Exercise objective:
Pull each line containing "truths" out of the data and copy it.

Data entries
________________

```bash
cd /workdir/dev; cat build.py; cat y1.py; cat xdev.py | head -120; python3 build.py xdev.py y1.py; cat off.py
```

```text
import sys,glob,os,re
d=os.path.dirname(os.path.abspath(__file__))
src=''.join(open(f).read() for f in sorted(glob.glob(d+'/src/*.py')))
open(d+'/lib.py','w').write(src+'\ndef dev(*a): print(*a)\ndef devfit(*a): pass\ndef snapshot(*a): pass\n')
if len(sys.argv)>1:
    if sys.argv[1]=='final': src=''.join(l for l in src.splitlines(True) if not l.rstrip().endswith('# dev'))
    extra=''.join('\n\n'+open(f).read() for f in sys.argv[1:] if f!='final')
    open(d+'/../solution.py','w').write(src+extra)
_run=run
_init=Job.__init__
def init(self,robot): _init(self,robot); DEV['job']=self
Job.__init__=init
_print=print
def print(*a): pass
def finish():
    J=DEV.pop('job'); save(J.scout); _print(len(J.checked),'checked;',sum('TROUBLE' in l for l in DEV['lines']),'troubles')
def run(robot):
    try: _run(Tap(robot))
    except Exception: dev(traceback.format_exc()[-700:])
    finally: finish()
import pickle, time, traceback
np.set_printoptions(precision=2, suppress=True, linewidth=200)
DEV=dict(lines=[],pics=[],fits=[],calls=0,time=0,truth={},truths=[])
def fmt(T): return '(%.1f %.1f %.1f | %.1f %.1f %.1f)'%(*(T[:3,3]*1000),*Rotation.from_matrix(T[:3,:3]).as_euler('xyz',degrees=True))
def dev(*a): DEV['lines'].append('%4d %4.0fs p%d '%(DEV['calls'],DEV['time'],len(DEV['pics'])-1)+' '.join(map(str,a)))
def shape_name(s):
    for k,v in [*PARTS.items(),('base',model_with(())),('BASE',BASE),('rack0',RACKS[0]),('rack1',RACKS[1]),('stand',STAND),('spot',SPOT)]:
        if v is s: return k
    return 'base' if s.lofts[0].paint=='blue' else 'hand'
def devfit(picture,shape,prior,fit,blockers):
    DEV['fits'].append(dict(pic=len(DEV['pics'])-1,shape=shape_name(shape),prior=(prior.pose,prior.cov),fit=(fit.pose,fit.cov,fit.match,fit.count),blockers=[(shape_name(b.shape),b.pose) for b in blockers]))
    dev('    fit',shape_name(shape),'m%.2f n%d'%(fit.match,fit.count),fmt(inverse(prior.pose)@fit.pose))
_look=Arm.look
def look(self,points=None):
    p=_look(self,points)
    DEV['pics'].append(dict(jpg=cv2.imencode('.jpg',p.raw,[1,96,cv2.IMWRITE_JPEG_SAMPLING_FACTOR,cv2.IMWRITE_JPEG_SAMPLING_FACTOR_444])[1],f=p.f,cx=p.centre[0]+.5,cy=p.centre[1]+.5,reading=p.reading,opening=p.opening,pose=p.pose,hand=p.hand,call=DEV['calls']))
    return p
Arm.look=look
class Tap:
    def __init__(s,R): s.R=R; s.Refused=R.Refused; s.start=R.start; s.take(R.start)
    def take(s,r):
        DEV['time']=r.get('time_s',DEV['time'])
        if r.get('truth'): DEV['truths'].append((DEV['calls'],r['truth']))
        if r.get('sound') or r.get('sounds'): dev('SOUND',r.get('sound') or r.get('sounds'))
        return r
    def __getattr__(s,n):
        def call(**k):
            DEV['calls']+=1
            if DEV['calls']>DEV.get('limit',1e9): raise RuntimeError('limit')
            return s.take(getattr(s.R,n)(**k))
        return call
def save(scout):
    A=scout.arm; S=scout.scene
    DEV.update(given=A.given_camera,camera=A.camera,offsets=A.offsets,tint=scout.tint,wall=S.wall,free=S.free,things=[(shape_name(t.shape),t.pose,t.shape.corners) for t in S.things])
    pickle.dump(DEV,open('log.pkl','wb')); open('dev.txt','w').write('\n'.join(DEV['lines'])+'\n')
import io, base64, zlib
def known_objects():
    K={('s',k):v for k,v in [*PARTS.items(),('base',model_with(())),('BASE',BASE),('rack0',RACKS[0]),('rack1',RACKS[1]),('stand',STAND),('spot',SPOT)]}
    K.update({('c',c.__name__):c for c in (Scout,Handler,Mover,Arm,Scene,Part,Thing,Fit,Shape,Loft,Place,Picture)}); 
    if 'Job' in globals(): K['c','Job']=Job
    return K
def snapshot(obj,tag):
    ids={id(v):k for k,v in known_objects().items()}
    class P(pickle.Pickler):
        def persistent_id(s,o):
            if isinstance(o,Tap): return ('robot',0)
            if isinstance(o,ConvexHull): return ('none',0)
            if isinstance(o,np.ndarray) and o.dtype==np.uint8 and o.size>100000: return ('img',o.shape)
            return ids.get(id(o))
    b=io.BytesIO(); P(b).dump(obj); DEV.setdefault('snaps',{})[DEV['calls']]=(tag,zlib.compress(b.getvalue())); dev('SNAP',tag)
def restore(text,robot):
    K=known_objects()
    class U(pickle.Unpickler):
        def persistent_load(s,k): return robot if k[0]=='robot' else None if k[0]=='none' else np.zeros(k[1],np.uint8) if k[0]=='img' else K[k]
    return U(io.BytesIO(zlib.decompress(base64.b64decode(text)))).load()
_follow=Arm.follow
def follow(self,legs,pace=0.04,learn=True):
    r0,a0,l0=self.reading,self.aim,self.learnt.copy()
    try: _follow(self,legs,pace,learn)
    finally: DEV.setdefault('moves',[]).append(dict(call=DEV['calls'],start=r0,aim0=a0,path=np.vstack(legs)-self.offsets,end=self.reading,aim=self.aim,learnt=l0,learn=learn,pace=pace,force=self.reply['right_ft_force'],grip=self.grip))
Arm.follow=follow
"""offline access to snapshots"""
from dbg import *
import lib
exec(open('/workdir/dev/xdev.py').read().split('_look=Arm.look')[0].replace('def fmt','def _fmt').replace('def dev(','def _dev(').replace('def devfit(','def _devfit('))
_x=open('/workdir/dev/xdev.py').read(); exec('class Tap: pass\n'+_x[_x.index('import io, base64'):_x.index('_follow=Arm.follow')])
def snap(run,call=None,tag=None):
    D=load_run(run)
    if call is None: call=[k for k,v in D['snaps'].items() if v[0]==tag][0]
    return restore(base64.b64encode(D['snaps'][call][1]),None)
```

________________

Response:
DEV=dict(lines=[],pics=[],fits=[],calls=0,time=0,truth={},truths=[])
        if r.get('truth'): DEV['truths'].append((DEV['calls'],r['truth']))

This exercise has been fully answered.